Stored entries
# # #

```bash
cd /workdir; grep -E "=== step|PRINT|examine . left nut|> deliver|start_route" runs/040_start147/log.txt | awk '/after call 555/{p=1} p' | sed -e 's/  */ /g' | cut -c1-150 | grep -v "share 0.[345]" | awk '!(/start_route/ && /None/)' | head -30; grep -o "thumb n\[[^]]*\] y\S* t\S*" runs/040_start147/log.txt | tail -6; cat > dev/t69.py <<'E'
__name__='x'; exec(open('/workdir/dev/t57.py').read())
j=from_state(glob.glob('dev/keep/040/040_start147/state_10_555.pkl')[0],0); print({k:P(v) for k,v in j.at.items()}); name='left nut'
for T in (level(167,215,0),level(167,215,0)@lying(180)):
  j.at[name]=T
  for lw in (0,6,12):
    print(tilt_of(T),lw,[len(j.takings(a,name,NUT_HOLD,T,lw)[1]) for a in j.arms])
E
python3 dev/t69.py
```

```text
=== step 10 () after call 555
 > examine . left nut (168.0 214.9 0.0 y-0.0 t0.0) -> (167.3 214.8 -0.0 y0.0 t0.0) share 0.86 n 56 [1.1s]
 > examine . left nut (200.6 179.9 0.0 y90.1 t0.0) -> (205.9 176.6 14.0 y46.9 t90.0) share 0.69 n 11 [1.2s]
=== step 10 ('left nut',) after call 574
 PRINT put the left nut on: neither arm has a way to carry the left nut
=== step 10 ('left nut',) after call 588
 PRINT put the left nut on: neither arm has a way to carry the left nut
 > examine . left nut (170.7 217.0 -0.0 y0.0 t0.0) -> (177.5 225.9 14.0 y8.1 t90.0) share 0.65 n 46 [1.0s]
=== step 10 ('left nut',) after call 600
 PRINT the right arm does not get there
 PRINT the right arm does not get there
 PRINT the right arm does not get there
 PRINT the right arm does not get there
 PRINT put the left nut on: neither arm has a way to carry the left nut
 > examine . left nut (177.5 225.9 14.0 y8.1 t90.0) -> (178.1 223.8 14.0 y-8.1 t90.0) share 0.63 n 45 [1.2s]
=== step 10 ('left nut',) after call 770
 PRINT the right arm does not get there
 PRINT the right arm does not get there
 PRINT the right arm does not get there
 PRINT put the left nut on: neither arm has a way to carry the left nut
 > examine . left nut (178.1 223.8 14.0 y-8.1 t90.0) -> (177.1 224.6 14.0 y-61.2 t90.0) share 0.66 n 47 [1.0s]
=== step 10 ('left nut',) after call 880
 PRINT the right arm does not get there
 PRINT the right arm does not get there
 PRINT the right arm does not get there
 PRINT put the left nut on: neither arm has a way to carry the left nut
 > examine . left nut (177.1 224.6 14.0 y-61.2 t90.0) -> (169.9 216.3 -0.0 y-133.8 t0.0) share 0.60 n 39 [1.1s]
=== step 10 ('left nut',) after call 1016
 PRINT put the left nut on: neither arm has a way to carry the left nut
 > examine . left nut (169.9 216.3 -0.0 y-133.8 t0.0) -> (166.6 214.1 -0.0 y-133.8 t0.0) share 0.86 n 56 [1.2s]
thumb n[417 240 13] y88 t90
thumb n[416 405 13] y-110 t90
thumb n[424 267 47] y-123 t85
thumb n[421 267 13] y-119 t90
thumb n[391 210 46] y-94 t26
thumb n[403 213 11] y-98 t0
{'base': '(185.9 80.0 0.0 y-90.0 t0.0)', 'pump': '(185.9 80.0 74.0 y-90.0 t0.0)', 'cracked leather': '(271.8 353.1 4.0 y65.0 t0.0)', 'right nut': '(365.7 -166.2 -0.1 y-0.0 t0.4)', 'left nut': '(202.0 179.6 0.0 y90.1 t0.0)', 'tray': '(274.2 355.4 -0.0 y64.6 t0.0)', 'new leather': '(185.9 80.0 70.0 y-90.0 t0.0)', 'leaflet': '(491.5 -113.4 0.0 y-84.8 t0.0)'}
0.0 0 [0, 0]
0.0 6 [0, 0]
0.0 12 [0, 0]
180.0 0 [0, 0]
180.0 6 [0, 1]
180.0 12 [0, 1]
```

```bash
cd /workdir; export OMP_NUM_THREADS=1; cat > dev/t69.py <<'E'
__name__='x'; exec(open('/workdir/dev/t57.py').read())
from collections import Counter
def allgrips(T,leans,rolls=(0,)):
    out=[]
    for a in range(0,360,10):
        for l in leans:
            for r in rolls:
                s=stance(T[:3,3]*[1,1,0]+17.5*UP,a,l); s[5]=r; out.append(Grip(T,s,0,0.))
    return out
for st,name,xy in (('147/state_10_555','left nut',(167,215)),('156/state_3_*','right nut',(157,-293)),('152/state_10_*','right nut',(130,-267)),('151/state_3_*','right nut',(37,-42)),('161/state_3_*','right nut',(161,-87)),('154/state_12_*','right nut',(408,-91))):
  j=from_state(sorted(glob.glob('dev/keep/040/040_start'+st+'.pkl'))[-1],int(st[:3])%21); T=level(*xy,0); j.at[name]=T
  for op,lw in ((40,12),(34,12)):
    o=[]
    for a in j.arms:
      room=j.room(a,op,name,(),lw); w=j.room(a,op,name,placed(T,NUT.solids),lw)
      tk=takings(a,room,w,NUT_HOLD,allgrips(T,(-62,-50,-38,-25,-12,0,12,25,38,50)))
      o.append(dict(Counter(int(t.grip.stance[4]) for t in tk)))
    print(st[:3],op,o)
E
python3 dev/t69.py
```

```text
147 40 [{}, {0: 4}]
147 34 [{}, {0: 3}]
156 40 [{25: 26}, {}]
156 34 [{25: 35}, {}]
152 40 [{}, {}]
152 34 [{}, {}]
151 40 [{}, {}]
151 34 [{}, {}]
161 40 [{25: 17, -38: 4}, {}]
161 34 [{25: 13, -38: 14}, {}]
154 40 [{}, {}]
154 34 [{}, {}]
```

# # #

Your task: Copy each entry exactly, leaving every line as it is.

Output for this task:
```bash
cd /workdir; grep -E "=== step|PRINT|examine . left nut|> deliver|start_route" runs/040_start147/log.txt | awk '/after call 555/{p=1} p' | sed -e 's/  */ /g' | cut -c1-150 | grep -v "share 0.[345]" | awk '!(/start_route/ && /None/)' | head -30; grep -o "thumb n\[[^]]*\] y\S* t\S*" runs/040_start147/log.txt | tail -6; cat > dev/t69.py <<'E'
__name__='x'; exec(open('/workdir/dev/t57.py').read())
j=from_state(glob.glob('dev/keep/040/040_start147/state_10_555.pkl')[0],0); print({k:P(v) for k,v in j.at.items()}); name='left nut'
for T in (level(167,215,0),level(167,215,0)@lying(180)):
  j.at[name]=T
  for lw in (0,6,12):
    print(tilt_of(T),lw,[len(j.takings(a,name,NUT_HOLD,T,lw)[1]) for a in j.arms])
E
python3 dev/t69.py
```

```text
=== step 10 () after call 555
 > examine . left nut (168.0 214.9 0.0 y-0.0 t0.0) -> (167.3 214.8 -0.0 y0.0 t0.0) share 0.86 n 56 [1.1s]
 > examine . left nut (200.6 179.9 0.0 y90.1 t0.0) -> (205.9 176.6 14.0 y46.9 t90.0) share 0.69 n 11 [1.2s]
=== step 10 ('left nut',) after call 574
 PRINT put the left nut on: neither arm has a way to carry the left nut
=== step 10 ('left nut',) after call 588
 PRINT put the left nut on: neither arm has a way to carry the left nut
 > examine . left nut (170.7 217.0 -0.0 y0.0 t0.0) -> (177.5 225.9 14.0 y8.1 t90.0) share 0.65 n 46 [1.0s]
=== step 10 ('left nut',) after call 600
 PRINT the right arm does not get there
 PRINT the right arm does not get there
 PRINT the right arm does not get there
 PRINT the right arm does not get there
 PRINT put the left nut on: neither arm has a way to carry the left nut
 > examine . left nut (177.5 225.9 14.0 y8.1 t90.0) -> (178.1 223.8 14.0 y-8.1 t90.0) share 0.63 n 45 [1.2s]
=== step 10 ('left nut',) after call 770
 PRINT the right arm does not get there
 PRINT the right arm does not get there
 PRINT the right arm does not get there
 PRINT put the left nut on: neither arm has a way to carry the left nut
 > examine . left nut (178.1 223.8 14.0 y-8.1 t90.0) -> (177.1 224.6 14.0 y-61.2 t90.0) share 0.66 n 47 [1.0s]
=== step 10 ('left nut',) after call 880
 PRINT the right arm does not get there
 PRINT the right arm does not get there
 PRINT the right arm does not get there
 PRINT put the left nut on: neither arm has a way to carry the left nut
 > examine . left nut (177.1 224.6 14.0 y-61.2 t90.0) -> (169.9 216.3 -0.0 y-133.8 t0.0) share 0.60 n 39 [1.1s]
=== step 10 ('left nut',) after call 1016
 PRINT put the left nut on: neither arm has a way to carry the left nut
 > examine . left nut (169.9 216.3 -0.0 y-133.8 t0.0) -> (166.6 214.1 -0.0 y-133.8 t0.0) share 0.86 n 56 [1.2s]
thumb n[417 240 13] y88 t90
thumb n[416 405 13] y-110 t90
thumb n[424 267 47] y-123 t85
thumb n[421 267 13] y-119 t90
thumb n[391 210 46] y-94 t26
thumb n[403 213 11] y-98 t0
{'base': '(185.9 80.0 0.0 y-90.0 t0.0)', 'pump': '(185.9 80.0 74.0 y-90.0 t0.0)', 'cracked leather': '(271.8 353.1 4.0 y65.0 t0.0)', 'right nut': '(365.7 -166.2 -0.1 y-0.0 t0.4)', 'left nut': '(202.0 179.6 0.0 y90.1 t0.0)', 'tray': '(274.2 355.4 -0.0 y64.6 t0.0)', 'new leather': '(185.9 80.0 70.0 y-90.0 t0.0)', 'leaflet': '(491.5 -113.4 0.0 y-84.8 t0.0)'}
0.0 0 [0, 0]
0.0 6 [0, 0]
0.0 12 [0, 0]
180.0 0 [0, 0]
180.0 6 [0, 1]
180.0 12 [0, 1]
```

```bash
cd /workdir; export OMP_NUM_THREADS=1; cat > dev/t69.py <<'E'
__name__='x'; exec(open('/workdir/dev/t57.py').read())
from collections import Counter
def allgrips(T,leans,rolls=(0,)):
    out=[]
    for a in range(0,360,10):
        for l in leans:
            for r in rolls:
                s=stance(T[:3,3]*[1,1,0]+17.5*UP,a,l); s[5]=r; out.append(Grip(T,s,0,0.))
    return out
for st,name,xy in (('147/state_10_555','left nut',(167,215)),('156/state_3_*','right nut',(157,-293)),('152/state_10_*','right nut',(130,-267)),('151/state_3_*','right nut',(37,-42)),('161/state_3_*','right nut',(161,-87)),('154/state_12_*','right nut',(408,-91))):
  j=from_state(sorted(glob.glob('dev/keep/040/040_start'+st+'.pkl'))[-1],int(st[:3])%21); T=level(*xy,0); j.at[name]=T
  for op,lw in ((40,12),(34,12)):
    o=[]
    for a in j.arms:
      room=j.room(a,op,name,(),lw); w=j.room(a,op,name,placed(T,NUT.solids),lw)
      tk=takings(a,room,w,NUT_HOLD,allgrips(T,(-62,-50,-38,-25,-12,0,12,25,38,50)))
      o.append(dict(Counter(int(t.grip.stance[4]) for t in tk)))
    print(st[:3],op,o)
E
python3 dev/t69.py
```

```text
147 40 [{}, {0: 4}]
147 34 [{}, {0: 3}]
156 40 [{25: 26}, {}]
156 34 [{25: 35}, {}]
152 40 [{}, {}]
152 34 [{}, {}]
151 40 [{}, {}]
151 34 [{}, {}]
161 40 [{25: 17, -38: 4}, {}]
161 34 [{25: 13, -38: 14}, {}]
154 40 [{}, {}]
154 34 [{}, {}]
```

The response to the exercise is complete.